Argentina’s state-run shale driller faces debt deadline
(Bloomberg) --Creditors of Argentina’s state-run oil company, YPF SA, are sending mixed signals as one group of bondholders rejected the company’s latest debt restructuring plan while another voiced support.
The YPF Ad Hoc Bondholder Group, which says it holds 45% of YPF’s bonds maturing in March, said it wouldn’t tender its bonds in the company’s $6.2 billion debt swap, according to an emailed statement from Clifford Chance LLP, one of the group’s legal advisers. A second committee of creditors, led by law firms Dechert LLP and DLA Piper, said it supported the company’s latest amendments to its debt offer, which expires Friday at 11:59 pm in New York. This second group says it holds 25% of YPF’s debt across the company’s seven bonds, according to a separate statement.
Bondholders have until Friday to accept YPF’s proposal to exchange $6.2 billion of existing debt for three new bonds and a cash sweetener. On Monday, the company amended its offer for the third time, proposing to its creditors a larger upfront cash payment as an incentive to attract more support for the swap.

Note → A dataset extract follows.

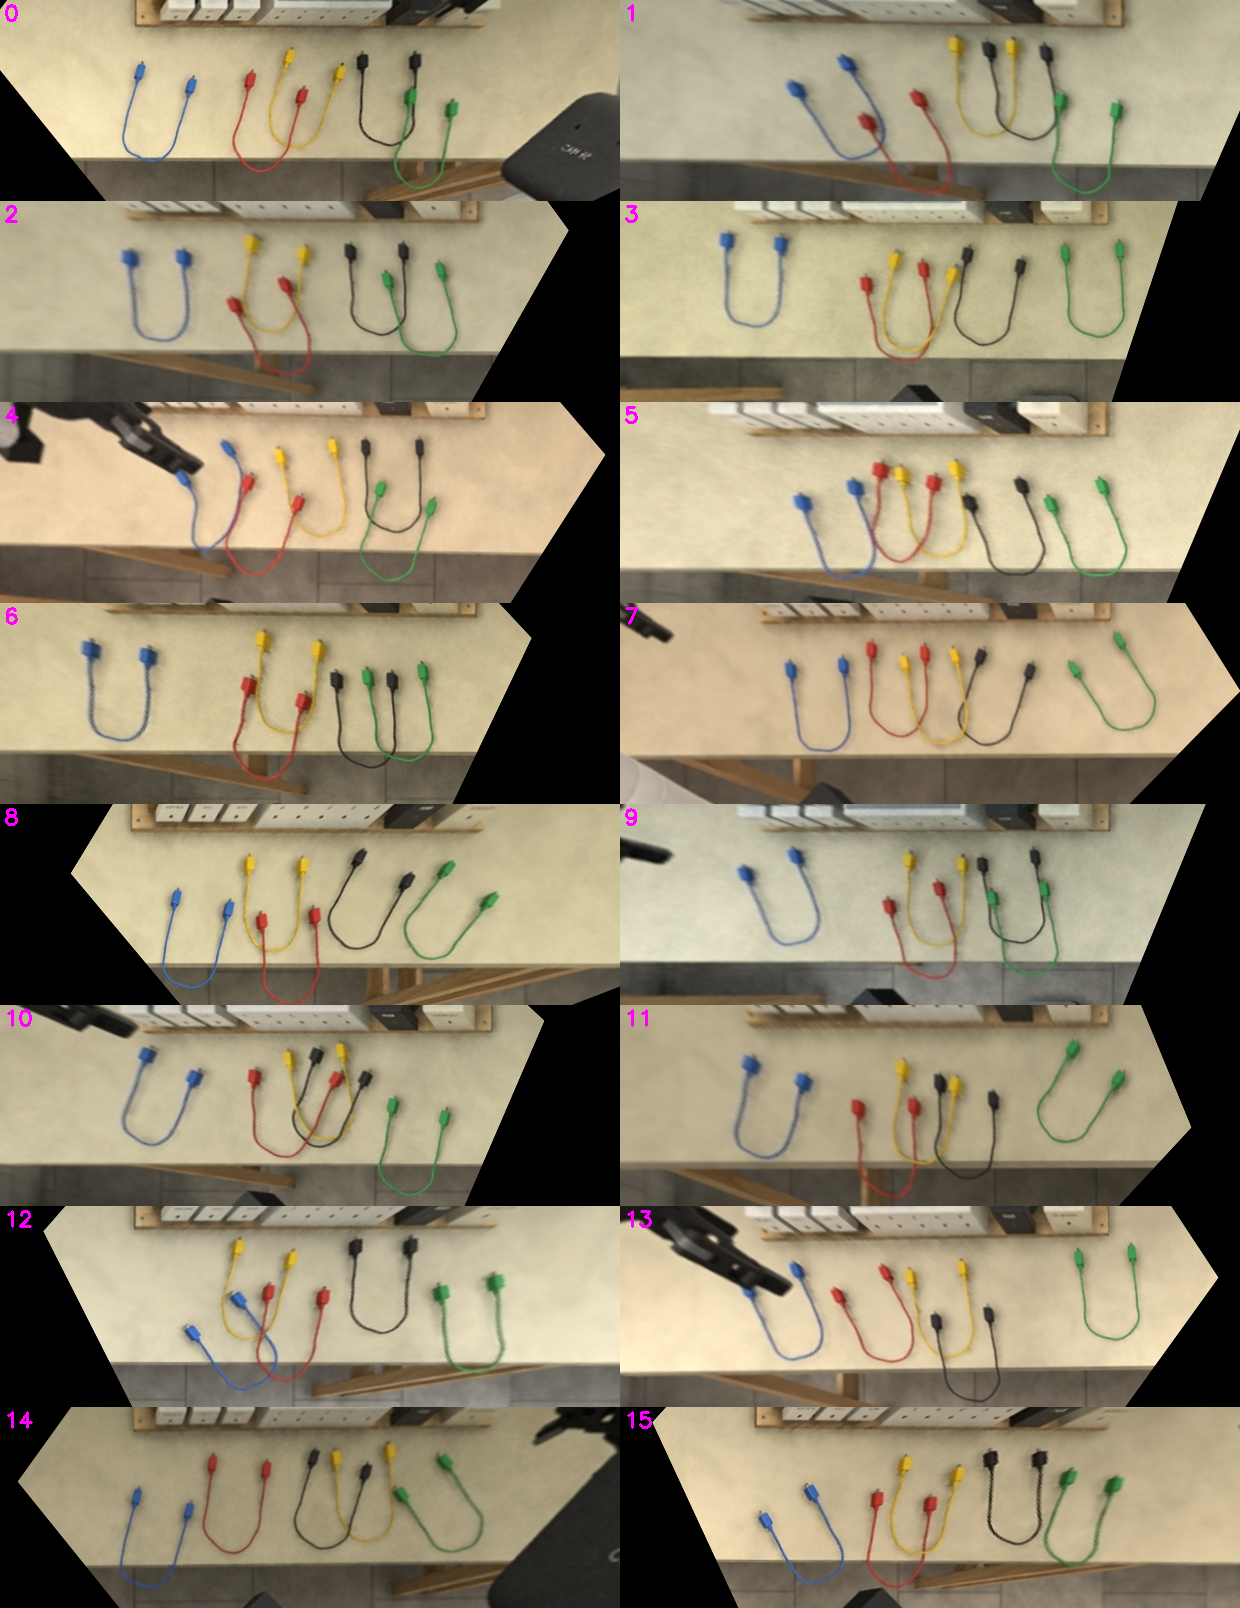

The offer “represents an improvement on previous terms announced by the company, but fails to provide a balanced solution, including appropriate treatment for the bonds maturing on March 23, 2021,” according to the statement from the group led by Clifford Chance. The group also said it submitted a counterproposal to YPF that would provide “interest savings over the next several years with below-market interest rates.”
The committee, which was previously advised by White & Case LLP, hopes to continue negotiating with the company, it added.
Meanwhile, the group led by Dechert and DLA Piper said the improved terms were “worthy of serious consideration by the holders of the 2021 notes,” and that large holders of the 2021 bonds, both within the so-called Dechert Group and outside it, plan to enter into the swap.
YPF jolted bondholders last month by announcing the debt restructuring after Argentina’s central bank said it wouldn’t give the company the dollars it needed to make the $413 million bond payment due in March. YPF’s debt restructuring plans are designed to free up cash the company can use to boost production in the shale-rich region of Vaca Muerta in Patagonia.
The company wants to get the restructuring done by Feb. 12, the last day that auditors can use the company’s balance sheet to approve market operations. After that date, YPF would have to wait until it reports earnings in early March to be able to agree to a deal.
YPF’s U.S.-traded shares fell as much as 3.5% on Tuesday. Its bonds maturing in 2021 were little changed, edging up less than a cent as of 3:22 pm in New York.